All the evidence suggests that our own minds are also nothing more than probability engines. The reason we consider humans to be intelligent is because our brains learn to model the events in the physical world that are fed into our brains by the nervous system. The whole purpose of a brain is to try and keep the body in a state of homeostasis. That's the basis for our volition. The brain gets data about about the state of the organism, and interprets it as hunger, pain, fear, and so on. Then it uses its internal world model to figure out actions that will put the body into a more desirable state. From this perspective, embodiment would indeed be a necessary component of human style intelligence.
While LLMs on their own are unlikely to provide a sufficient basis for a reasoning system, its not strictly impossible that a model trained on sensory data from a robot body it inhabits wouldn't be able to build a representation of the world and its body that could be used as the basis for decision making and volition.
My understanding is that the reason LLMs struggle with solving math and logic problems is that those have certain answers, not probabilistic ones. That seems pretty fundamentally different from humans! In fact, we have a tendency to assign too much certainty to things which are actually probabilistic, which leads to its own reasoning errors. But we can also correctly identify actual truth, prove it through induction and deduction, and then hold onto that truth forever and use it to learn even more things.
We certainly do probabilistic reasoning, but we also do axiomatic reasoning i.e. more than probability engines.

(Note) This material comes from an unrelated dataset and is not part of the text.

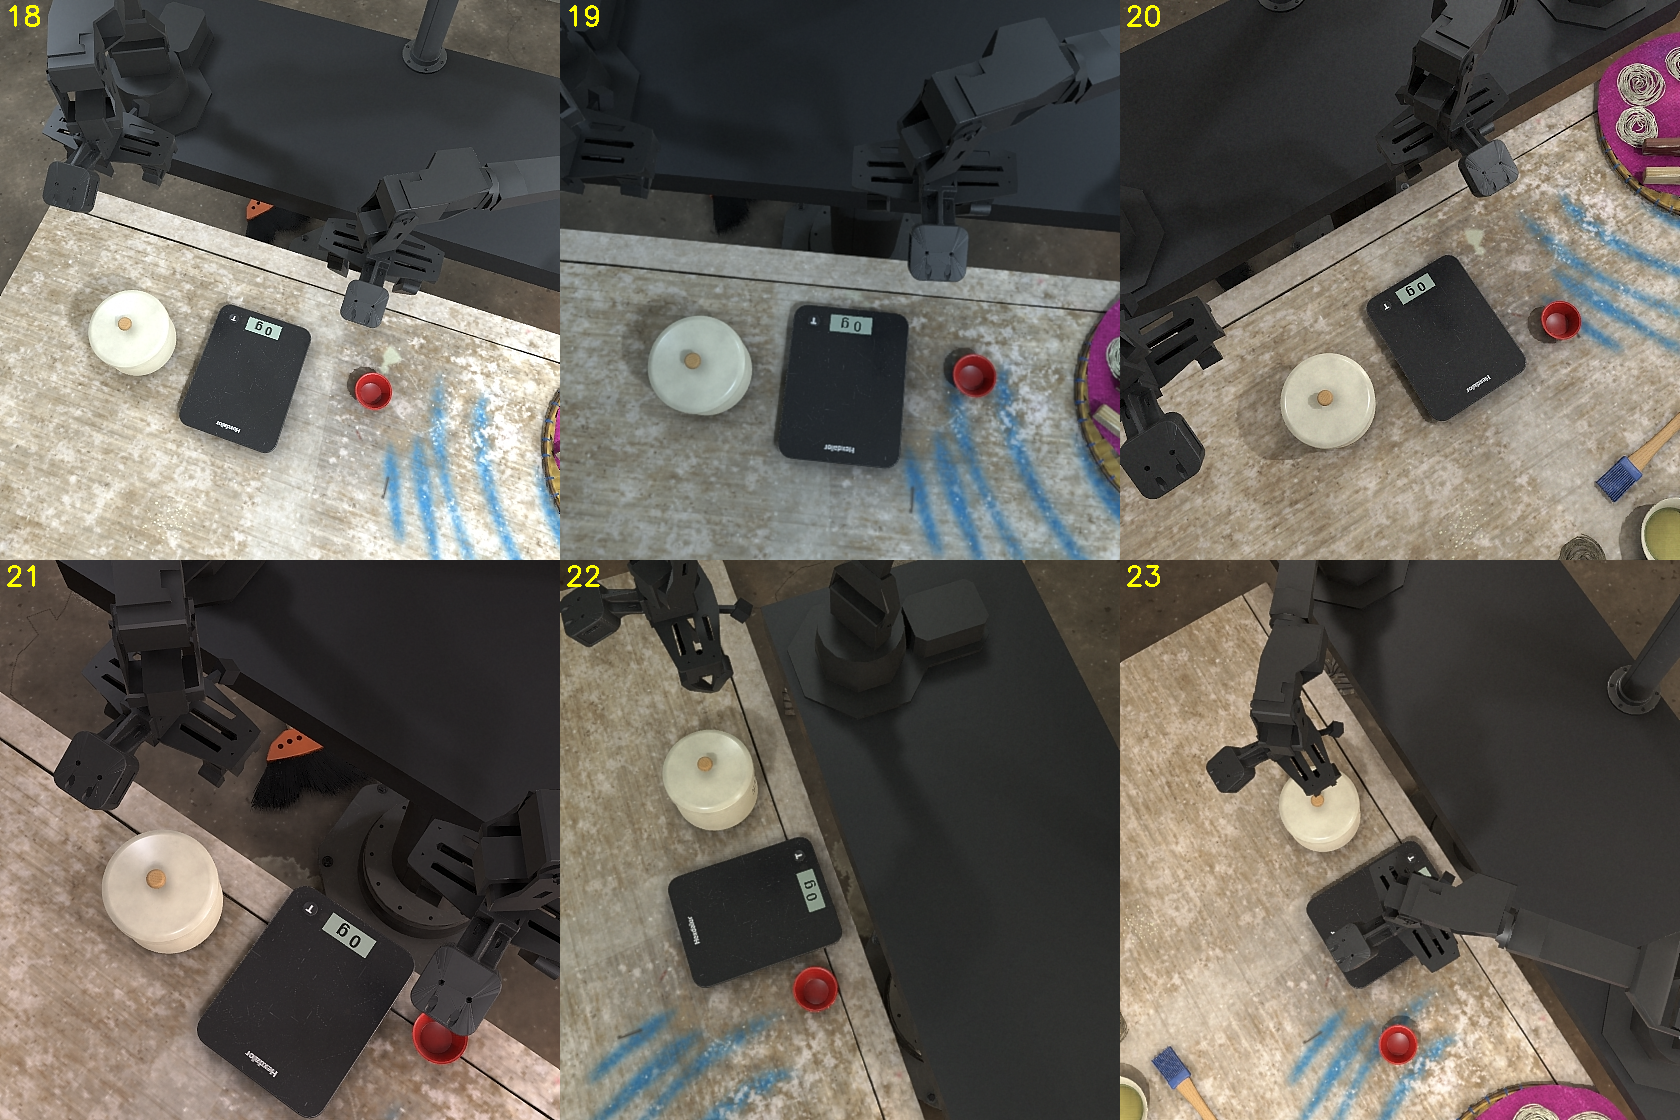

This completely understates the gulf between what we call AI and how the human brain actually works. The difference is so severe that acting as if they’re quantitatively comparable is basically pseudoscience. You might as well start claiming that we’re not far off from building a Dyson sphere just because we invented solar panels.
Most “AI” these days are built using linear feed forward networks. The brain is constructed using nonlinear recurrent networks which are can do far more with less. Now you could theoretically create the same output from a linear feed forward network but it’s way less efficient and would require many more neurons to achieve such a result. Which is wild when you consider that there are orders of magnitude more synapses in just the regions of the brain associated with language than there are parameters used in even today’s most advanced “AI” models. Now consider that human synapses rely on over a hundred qualitatively different neurotransmitters and not just a single 16-bit number. It’s also not just the scale of the signal that transmits information in a human synapse but the pattern too. Would you be surprised to know that there are a whole variety of signaling patterns neurons use? Because that’s true too. I haven’t even gotten into the differences in complexity in terms of how neurons process the information they receive. As of now there is no “AI” system that comes anywhere close to replicating that kind of complexity. It’s absurd to suggest where dealing with qualitatively similar machines here.